Link to the pdf file, only valid 10 days

the figure

And when zoomed in we clearly see that the text is really pixelly out of math mode:

Figure zoomed in on legend

Figure zoomed on axis label

How could I avoid this ?

Also:

  • I know about svg, tikz and pgf export, but I would really like to have a file type that is easy to share with others,

  • I cannot switch all text to math mode because of typo rules. On plots, variables have to be rendered as maths objects and text as text ones,

  • adding \usepackage{lmodern, mathtools} in the LaTex preamble to use Latin Modern instead of Computer Modern does not work.
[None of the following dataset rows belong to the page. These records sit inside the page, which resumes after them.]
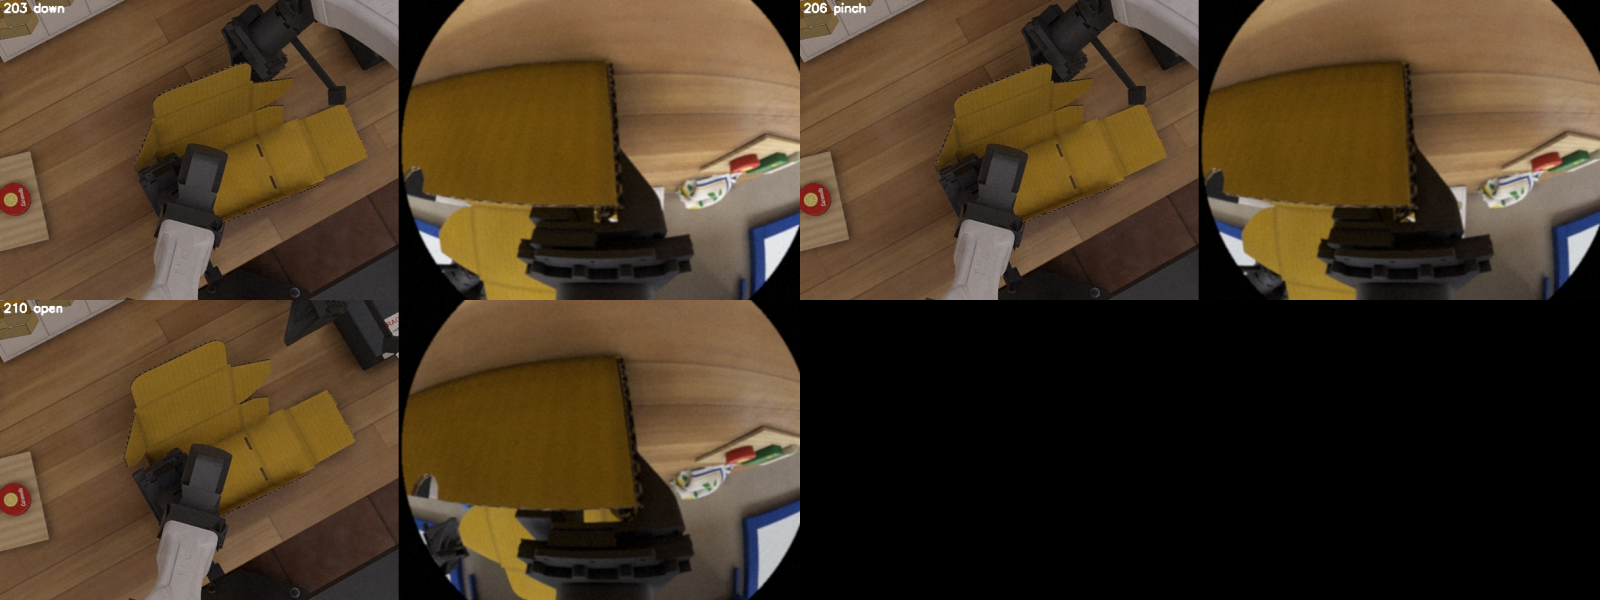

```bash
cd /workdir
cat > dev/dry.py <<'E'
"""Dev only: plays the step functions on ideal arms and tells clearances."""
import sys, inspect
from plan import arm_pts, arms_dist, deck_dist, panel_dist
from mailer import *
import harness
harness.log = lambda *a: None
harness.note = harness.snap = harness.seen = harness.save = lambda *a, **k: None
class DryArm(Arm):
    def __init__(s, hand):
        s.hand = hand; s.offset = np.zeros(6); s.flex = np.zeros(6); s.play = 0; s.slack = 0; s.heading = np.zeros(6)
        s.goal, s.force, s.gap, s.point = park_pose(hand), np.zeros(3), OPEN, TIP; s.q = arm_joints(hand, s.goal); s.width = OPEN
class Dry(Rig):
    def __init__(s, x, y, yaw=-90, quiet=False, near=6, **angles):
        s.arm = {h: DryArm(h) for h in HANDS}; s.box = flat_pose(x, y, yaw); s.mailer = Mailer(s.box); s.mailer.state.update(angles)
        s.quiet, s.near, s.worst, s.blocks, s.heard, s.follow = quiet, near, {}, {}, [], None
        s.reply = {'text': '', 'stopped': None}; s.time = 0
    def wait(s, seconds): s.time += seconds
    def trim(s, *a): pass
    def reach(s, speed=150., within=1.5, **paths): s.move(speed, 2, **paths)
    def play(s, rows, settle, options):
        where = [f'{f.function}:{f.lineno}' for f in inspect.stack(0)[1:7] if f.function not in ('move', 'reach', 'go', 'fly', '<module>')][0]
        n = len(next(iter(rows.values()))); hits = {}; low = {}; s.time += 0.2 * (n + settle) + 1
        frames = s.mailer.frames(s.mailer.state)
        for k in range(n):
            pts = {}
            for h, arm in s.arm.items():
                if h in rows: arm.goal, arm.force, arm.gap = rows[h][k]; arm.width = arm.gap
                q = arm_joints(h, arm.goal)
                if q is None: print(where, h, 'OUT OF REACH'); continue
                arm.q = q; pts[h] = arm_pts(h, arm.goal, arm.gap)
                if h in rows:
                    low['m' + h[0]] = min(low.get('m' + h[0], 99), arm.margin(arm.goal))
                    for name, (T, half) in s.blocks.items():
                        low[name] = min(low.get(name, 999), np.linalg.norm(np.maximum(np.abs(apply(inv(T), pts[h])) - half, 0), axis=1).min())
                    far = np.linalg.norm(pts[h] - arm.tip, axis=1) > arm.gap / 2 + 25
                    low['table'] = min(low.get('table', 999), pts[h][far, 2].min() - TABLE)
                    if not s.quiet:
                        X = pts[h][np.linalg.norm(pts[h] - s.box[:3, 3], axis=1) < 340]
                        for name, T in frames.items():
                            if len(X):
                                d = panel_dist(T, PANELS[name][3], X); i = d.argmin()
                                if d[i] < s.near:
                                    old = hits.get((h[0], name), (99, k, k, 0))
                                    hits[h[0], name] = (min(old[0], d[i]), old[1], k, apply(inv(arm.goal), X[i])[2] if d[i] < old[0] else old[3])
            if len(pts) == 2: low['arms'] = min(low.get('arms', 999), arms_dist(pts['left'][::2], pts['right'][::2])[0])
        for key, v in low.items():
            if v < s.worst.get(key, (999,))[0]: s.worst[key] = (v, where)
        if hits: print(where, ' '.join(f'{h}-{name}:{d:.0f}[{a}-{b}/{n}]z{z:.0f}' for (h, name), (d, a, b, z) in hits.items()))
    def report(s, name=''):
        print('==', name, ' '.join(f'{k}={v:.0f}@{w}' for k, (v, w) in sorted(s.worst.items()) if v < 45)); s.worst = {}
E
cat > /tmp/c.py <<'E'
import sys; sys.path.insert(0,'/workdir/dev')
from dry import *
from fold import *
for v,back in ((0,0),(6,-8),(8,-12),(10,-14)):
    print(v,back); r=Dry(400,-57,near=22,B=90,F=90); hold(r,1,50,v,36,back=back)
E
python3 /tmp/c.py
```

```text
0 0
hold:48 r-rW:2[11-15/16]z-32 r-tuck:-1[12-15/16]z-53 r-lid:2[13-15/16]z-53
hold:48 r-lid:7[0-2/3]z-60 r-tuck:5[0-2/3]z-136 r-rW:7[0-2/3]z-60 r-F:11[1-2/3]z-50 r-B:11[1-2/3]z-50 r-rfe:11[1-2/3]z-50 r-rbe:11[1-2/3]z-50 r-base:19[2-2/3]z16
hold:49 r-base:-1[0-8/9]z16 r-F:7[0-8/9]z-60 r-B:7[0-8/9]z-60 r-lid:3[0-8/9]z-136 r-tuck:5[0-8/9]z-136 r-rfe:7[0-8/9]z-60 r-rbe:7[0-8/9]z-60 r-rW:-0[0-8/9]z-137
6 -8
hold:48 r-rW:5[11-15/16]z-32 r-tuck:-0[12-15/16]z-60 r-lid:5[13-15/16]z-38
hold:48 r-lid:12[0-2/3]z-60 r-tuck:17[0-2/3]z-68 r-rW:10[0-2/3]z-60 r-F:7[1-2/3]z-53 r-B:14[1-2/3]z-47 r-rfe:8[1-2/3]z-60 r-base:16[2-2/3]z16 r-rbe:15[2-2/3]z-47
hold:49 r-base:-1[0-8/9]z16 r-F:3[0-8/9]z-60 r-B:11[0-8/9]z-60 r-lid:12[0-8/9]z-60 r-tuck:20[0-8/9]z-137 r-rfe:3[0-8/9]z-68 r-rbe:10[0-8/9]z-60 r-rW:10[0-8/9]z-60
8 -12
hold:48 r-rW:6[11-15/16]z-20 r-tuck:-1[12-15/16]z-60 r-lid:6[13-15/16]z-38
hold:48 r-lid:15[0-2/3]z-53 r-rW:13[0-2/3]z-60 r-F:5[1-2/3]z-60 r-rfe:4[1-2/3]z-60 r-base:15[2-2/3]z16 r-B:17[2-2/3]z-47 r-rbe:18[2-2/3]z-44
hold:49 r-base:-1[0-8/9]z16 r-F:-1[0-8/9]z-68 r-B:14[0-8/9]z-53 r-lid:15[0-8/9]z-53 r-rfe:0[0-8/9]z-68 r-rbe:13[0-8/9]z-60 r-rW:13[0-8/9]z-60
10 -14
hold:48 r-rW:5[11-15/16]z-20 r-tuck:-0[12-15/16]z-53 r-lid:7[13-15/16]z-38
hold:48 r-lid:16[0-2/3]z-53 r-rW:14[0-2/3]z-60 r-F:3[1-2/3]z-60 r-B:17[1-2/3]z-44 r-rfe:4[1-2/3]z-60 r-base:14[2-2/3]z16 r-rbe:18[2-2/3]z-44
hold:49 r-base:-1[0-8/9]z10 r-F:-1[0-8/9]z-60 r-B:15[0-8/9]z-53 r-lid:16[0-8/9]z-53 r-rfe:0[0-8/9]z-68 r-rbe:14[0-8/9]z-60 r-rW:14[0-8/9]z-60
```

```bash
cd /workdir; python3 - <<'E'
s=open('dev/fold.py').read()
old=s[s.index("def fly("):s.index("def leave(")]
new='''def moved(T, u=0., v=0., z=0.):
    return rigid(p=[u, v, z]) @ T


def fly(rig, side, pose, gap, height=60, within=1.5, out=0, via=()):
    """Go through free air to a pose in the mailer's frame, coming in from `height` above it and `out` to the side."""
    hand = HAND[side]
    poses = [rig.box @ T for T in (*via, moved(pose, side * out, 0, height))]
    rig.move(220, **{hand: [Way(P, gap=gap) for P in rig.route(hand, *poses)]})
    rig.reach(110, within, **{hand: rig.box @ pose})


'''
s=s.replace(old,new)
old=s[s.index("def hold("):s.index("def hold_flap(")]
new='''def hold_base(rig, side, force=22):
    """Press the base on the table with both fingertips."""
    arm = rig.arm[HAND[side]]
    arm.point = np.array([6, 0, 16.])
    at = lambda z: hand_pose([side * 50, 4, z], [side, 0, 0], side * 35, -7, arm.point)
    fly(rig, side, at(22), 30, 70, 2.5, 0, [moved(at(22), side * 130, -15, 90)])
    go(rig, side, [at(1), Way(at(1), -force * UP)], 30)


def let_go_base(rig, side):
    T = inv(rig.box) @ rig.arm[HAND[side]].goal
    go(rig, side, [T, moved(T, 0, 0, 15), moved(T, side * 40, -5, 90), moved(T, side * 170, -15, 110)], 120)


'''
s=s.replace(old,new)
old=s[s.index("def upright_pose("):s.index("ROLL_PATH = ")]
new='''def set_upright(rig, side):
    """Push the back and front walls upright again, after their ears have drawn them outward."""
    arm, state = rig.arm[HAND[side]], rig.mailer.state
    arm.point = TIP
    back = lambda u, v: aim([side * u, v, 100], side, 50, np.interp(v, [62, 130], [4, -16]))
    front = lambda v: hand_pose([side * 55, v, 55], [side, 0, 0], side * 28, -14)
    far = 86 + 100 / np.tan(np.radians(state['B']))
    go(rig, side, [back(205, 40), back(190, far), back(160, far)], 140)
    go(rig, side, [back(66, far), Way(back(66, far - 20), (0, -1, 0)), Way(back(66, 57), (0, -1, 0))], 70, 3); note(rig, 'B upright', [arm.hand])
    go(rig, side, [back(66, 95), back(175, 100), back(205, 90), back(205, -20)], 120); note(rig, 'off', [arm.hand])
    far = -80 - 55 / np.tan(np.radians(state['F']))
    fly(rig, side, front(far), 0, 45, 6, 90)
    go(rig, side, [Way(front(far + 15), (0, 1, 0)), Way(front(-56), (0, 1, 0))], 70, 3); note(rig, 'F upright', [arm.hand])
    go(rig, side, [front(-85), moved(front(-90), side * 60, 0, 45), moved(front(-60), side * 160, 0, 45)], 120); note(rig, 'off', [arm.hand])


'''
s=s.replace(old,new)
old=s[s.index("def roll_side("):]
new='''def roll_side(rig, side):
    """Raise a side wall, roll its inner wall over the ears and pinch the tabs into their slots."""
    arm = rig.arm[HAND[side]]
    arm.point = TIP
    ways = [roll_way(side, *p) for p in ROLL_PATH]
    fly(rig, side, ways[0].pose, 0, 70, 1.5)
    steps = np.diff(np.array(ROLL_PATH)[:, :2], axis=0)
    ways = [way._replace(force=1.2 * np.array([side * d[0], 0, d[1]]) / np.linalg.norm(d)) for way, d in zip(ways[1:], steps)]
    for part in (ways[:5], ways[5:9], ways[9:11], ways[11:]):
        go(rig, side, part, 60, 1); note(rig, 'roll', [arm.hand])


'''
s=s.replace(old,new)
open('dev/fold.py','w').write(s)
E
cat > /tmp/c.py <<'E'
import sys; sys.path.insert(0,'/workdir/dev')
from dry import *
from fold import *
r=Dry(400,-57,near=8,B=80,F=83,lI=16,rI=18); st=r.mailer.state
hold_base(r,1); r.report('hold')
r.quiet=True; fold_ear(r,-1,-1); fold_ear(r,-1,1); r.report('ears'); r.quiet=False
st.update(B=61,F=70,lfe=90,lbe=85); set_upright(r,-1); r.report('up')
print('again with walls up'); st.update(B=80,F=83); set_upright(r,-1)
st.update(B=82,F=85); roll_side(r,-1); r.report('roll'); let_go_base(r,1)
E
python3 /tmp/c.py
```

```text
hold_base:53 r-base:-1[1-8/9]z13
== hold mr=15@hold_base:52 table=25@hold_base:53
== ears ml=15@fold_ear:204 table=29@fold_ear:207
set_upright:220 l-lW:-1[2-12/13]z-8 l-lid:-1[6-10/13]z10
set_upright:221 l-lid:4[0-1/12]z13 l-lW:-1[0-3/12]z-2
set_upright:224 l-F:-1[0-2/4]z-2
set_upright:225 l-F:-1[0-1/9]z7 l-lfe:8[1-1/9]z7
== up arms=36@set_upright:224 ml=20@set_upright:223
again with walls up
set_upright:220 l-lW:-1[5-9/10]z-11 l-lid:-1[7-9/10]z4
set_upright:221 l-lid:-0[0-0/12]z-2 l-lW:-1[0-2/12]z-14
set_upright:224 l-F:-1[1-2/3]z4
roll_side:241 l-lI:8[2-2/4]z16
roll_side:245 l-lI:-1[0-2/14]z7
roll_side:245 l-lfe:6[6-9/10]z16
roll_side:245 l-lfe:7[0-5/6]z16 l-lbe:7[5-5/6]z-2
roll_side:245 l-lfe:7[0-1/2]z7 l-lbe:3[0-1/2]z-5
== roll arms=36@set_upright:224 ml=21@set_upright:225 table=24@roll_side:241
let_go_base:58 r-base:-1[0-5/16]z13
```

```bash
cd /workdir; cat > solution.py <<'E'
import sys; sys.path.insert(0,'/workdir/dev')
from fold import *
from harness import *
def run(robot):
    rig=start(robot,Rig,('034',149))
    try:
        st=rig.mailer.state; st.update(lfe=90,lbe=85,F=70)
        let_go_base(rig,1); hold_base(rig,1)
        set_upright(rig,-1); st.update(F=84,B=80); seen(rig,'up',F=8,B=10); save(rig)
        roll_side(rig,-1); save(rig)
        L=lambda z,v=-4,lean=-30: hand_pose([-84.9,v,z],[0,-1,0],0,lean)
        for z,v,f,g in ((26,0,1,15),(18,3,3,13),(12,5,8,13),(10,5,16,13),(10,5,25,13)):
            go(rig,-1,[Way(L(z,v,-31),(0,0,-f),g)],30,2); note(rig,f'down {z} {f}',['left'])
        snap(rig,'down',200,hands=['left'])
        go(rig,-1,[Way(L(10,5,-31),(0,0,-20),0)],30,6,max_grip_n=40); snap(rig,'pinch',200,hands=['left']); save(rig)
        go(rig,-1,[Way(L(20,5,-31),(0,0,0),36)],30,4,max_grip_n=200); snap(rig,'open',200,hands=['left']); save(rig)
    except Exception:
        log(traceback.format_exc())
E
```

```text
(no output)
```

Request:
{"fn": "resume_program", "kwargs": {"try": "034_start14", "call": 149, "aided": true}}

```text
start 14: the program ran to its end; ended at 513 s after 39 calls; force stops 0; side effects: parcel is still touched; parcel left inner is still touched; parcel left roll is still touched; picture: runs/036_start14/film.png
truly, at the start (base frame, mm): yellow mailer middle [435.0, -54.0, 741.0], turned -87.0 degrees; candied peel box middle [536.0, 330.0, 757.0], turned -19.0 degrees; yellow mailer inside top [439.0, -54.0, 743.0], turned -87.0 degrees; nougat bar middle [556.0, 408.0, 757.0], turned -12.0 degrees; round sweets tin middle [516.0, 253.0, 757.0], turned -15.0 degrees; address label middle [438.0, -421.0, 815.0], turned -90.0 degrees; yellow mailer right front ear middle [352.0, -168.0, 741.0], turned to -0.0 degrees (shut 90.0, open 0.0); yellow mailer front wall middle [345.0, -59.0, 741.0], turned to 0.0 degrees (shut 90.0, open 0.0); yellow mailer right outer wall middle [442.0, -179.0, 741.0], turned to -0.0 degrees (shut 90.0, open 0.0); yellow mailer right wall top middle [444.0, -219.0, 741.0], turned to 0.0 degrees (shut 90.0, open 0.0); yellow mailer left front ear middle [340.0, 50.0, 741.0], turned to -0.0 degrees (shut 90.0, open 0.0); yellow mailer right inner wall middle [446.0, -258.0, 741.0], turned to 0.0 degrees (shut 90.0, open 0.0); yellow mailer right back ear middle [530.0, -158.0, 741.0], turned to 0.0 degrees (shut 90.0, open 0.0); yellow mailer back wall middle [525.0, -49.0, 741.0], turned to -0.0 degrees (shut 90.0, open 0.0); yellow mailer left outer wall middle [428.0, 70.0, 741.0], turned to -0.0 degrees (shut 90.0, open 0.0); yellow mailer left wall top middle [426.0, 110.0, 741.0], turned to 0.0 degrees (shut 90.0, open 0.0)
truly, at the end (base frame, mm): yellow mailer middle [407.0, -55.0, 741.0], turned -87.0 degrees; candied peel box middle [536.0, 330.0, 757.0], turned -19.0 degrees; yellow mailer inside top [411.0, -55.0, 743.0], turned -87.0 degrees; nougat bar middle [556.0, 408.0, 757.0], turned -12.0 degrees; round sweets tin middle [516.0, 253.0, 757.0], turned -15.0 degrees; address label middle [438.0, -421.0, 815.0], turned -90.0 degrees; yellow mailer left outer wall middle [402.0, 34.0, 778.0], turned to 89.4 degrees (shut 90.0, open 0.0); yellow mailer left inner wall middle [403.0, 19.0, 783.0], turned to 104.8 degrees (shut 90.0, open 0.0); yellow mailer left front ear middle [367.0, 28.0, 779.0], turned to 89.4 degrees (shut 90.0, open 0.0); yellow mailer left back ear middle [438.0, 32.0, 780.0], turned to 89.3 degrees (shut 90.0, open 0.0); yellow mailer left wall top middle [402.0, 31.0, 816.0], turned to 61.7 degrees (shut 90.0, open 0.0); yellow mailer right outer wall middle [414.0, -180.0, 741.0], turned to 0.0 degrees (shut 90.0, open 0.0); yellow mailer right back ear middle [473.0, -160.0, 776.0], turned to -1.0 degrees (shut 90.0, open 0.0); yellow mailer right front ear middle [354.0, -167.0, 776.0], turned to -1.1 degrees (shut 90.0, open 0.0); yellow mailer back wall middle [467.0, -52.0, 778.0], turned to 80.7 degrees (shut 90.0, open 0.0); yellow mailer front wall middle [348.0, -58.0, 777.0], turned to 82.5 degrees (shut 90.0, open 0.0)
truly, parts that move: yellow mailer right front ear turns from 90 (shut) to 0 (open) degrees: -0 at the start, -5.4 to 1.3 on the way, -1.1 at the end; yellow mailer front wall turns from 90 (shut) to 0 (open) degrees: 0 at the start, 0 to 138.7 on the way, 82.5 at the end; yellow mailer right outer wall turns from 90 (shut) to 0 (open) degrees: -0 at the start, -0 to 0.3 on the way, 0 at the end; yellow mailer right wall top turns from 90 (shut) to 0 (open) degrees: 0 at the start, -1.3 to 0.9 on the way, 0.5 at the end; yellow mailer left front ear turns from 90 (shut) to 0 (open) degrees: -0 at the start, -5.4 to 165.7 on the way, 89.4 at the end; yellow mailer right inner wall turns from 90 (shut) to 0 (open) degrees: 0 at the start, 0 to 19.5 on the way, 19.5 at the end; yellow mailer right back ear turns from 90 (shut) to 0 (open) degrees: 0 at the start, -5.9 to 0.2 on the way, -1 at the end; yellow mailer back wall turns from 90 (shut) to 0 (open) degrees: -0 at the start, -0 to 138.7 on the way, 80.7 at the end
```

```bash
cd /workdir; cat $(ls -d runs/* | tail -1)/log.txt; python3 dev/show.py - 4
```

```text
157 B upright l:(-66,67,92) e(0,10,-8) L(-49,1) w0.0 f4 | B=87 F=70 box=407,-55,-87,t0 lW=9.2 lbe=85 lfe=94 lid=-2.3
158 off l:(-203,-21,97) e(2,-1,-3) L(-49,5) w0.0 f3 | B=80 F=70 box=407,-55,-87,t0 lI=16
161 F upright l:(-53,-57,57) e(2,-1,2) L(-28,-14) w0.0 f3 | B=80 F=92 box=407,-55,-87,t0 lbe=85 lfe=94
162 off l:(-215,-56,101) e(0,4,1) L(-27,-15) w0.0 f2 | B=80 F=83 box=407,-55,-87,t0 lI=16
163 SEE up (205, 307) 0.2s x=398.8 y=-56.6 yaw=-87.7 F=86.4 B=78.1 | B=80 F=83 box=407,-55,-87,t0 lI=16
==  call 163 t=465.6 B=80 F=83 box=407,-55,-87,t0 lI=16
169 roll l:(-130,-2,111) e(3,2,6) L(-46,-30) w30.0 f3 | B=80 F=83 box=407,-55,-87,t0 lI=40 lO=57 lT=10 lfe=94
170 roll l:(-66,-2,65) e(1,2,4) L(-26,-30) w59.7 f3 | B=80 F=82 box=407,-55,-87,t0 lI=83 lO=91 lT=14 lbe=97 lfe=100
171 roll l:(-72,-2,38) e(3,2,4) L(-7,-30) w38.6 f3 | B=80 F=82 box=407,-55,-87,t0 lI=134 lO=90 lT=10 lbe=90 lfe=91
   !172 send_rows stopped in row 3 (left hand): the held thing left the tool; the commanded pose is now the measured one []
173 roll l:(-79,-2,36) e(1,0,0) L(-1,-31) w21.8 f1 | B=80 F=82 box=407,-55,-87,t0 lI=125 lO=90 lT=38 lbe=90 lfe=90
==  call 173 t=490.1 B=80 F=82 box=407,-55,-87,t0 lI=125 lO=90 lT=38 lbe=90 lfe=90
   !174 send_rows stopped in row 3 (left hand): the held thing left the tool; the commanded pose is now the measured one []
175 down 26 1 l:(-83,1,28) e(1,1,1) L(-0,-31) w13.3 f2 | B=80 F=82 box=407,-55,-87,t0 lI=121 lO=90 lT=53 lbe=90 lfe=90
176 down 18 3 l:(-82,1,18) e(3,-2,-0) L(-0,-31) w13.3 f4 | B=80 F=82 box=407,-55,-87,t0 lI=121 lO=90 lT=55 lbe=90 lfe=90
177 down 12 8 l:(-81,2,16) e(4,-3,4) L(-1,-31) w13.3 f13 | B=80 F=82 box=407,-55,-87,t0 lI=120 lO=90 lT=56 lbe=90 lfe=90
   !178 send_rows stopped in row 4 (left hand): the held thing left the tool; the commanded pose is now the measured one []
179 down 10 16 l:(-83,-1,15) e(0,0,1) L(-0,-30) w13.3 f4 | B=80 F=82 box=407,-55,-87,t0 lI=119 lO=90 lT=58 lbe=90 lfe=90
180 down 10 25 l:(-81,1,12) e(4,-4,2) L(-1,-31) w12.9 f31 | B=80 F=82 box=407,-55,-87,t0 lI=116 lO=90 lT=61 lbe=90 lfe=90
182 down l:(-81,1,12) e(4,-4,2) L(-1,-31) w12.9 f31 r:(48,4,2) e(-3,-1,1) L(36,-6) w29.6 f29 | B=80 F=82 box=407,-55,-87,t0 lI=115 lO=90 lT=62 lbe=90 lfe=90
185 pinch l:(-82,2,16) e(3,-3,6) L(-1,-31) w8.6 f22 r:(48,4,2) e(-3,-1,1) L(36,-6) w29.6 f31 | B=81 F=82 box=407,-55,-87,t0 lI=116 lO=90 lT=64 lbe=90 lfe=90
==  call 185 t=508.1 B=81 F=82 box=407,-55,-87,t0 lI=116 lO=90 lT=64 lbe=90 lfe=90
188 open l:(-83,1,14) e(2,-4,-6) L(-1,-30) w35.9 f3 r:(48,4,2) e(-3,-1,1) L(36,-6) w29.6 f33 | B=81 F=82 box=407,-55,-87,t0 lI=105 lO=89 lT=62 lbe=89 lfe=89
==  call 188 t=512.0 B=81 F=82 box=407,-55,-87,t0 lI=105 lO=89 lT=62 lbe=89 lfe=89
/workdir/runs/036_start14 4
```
Maybe because Matplotlib does not use LaTex to render the labels when out of math mode.

1
Your link to the figure is a png file, so I am not sure that zooming in is actually a problem in the pdf. Could you maybe provide a link to the actual pdf file? Secondly: If you do not want to use tikz/pgf, I guess you can try SVG file format...koffein
Thanks for your comment. I added a link to the pdf file, but I don't know how to add a permanent one, that's why I was using png figures. Also, I can't use svg files, I have colleagues that don't know how to open them.Ysen
I posted a question at tex.stackexchange.com/questions/405861/…. Please see the comment(s) from Skilmon for a possible remedy.Bill Bell
From the code example it seems you are refering to MathText, not Latex. Are you using Latex (i.e. did you miss some usetex=True somewhere)? In any case what would be the purpose of \text? Usually to get some upright font in mathmode you would use \mathrm{}.ImportanceOfBeingErnest
@ImportanceOfBeingErnest Following your question, I added all the uncommented lines from my matplotlibrc file :)Ysen

1 Answers

0
votes

Following the comment of ImprortanceOfBeingErnest,

Usually to get some upright font in mathmode you would use \mathrm{}

I have a working example of the code generating the figure, without changing the matplotlibrc:

import numpy as np
import matplotlib.pyplot as plt

plt.plot([1,1],[0,10], linewidth=2, label = r'$\mathrm{I \:  am \:  a  \: line}$')
leg = plt.legend(title=r'$The_{\mathrm{legend}}$ : ', ncol=1)
leg._legend_box.align = 'left'
plt.xlabel(r'$D \:  \mathrm{(mm)}$')
plt.ylabel(r'$\mathrm{Arbitrary \: unit}$')
plt.savefig('example.pdf')
plt.close()

This is really good for the rendering. But quite ugly in the code, where I always have to be in \mathrm{} mode to write, and add \: each time I want a space.

Then, my question becomes: Is there a way to avoid using \mathrm{} mode and still have a good figure? If not, then I'm quite happy with this.